Sunday, August 30, 2009

Finally.

After quite the wait, i got a pic for my blog. Nothing spectacular but gives you something. Something is better than nothing! Yew!


Any way. Here is the deal. Jerry and I have decided to extend our stay in Australia untill April 2010. We came for 3 months, stay for 10. Long, i know, but oh so worth it. We have a few plans up our sleves, and all will be revealed in due time.
Right now I am sitting in the emerald shop, after working the whole day, every day since Thursday, and I shall be working every day untill this coming Thursday. Maybe hit Mona Pub on Thursday night, then on friday at 5 in the arvo, we are off to Bali for 2 weeks! Frothing! Accompanying us there in Bali are the local Nulla boys including Sully, Rosco and Big Rich! Big Rich will be filming our Indo experience, so hopefully we'll get some sick ass footage.

Tuesday, August 18, 2009

Cronulla

Cronulla is the place to be!
We have been lucky enough to been welcomed into Dessie's humble abode, about 300m from the Island. For those of you who dont know Des is the owner of Emerald Surf City, a bodyboard shop in Cronulla who sponsors the Island contest each year. Des and his girlfriend Lauren, have been feeding us well, showing us a good time and taking us surfing. We have also been cruising with the Emerald crew, Sully, Ros, Mitch, Big Rich, Beaver and plenty of the frothing Nulla groms, its been really sick and we've had some really sweet sessions.
For those of you who don't know or don't follow Frothspot(Jared Houston's blog), i suggest you go and check it out here. For those of you who do follow Jerry's blog you would have noticed a few shots of him at pumping Island. I unfortunately missed out that day due to work commitments, but the next day was on. We got up early and went to check out Cape(AKA. Cape Fear, Cape Solander, Ours, Queer lefts and many more). We rocked up and decided to surf this left and paddled out. We scored some sick barrels for about and hour or 2 untill we heard a few whistles and a voice shout, "Oi, get outta the water ya maggots!". We paddled out pretty darn fast and got straight into the car and drove off. Close Call! We headed straight back to the island which was about 4-6ft but still pretty low. We ate a bit and when the tide was high enough, we were out there. Jerry was up to his usual antics and flying high all over the place! I was trying to pick off the good ones from the peak, but I somehow kept choosing closeouts? got some mad props for it though! Day was over, job was done.
A couple days later, a few nights out happened with the boys, and this was followed by and early morning down south, in hope to catch a sneaky swell. Sully, Mitch, Jerry and myself rocked up at Nuggen car park, after trying to drive the track down which failed miserably with us pushing Sully's car out and his car now sounding like a tractor. Walked to Nugs to see no one out! Perfect. We were out there and Mitch sat on the rocks shooting untill the tide was too high. Hopefully some shots will follow soon!
The next few days looks pathetic in terms of waves, but I'll be taking full advantage of this and working my ass off! Manual labour pays so well here!
PS. Well done to Jerry on his second cover. Check it out on his blog and support our sport, go out and buy the issue, or better yet, subscribe.

Tuesday, August 11, 2009

Man oh man

So the past few weeks or so I have been suuuuuuuuper slack in making post. I do apologize. I have a good excuse, sorta! I dont have a camera anymore, so posts with out photos look plain and stuff off boring. None the less, i shall give you a brief run down on the past few weeks.
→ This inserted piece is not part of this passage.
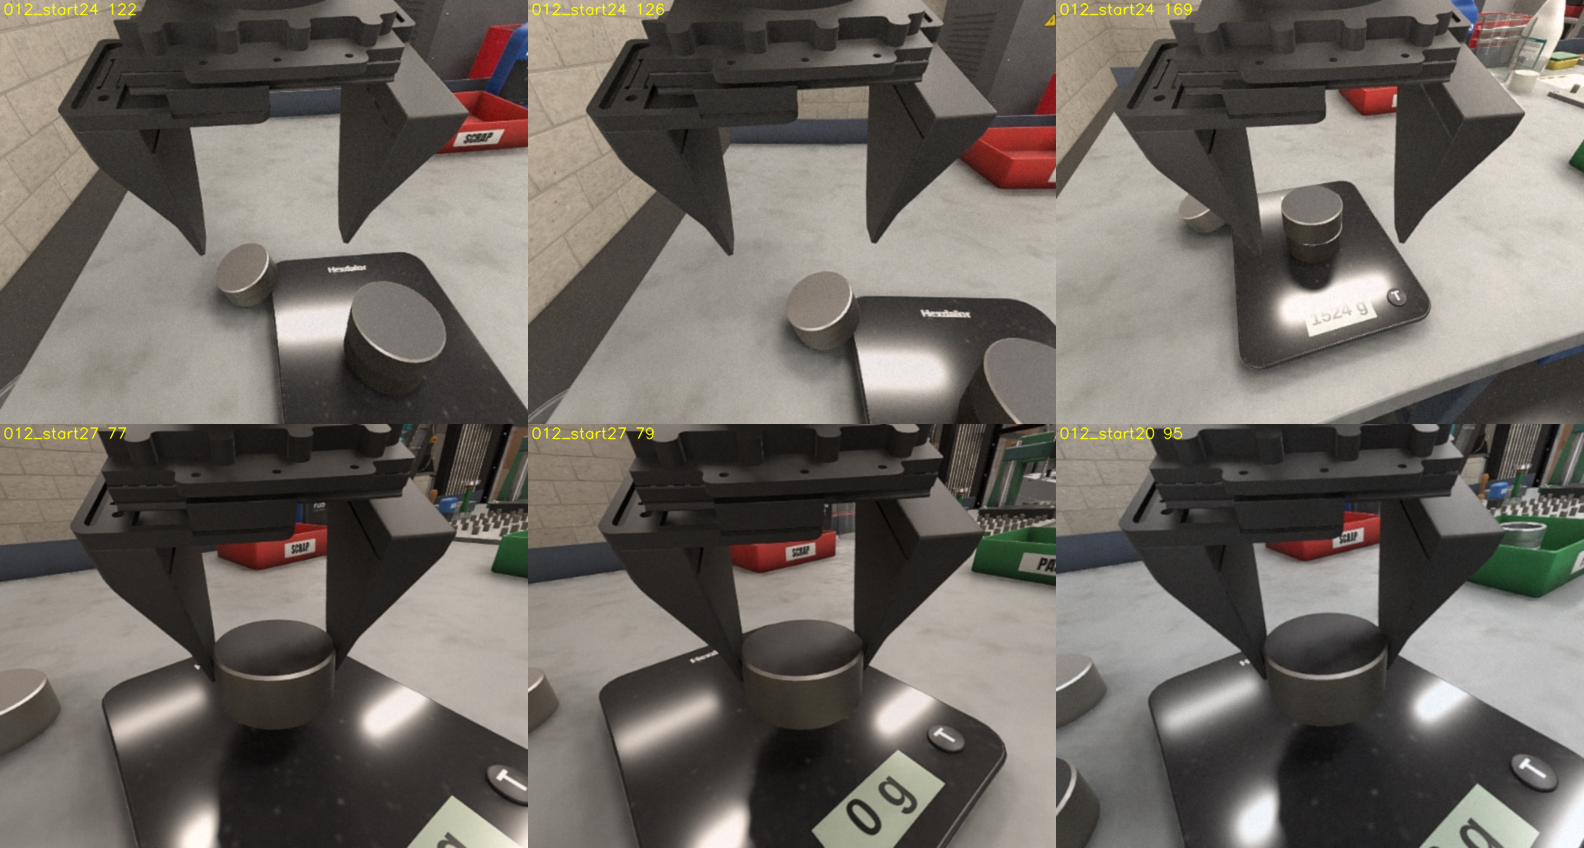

+ Slept on Narrabeen beach - bloody freezing
+ Worked like a peck - bloody tiring
+ Worked more and more, and also have more work lining up, which means money, which means living large and coming home with cash money. Boom!
+ Surfed a few times - namely, the island, (all the Nulla groms froth on travelling boogers, so we got pretty much any wave we wanted - perfect), suck rock, seconds left and also Cronulla main beach.
+ We surfed a contest, got knocked first round - lesson to be learned, stay sober the night before any contest
+ waves are here today, pumping waves, I've been hearing stories all day about how good they were. the reason for me only hearing the stories is because i was working, like a peck, again!
+ tomorrow looks good - no work, good waves! Too amped!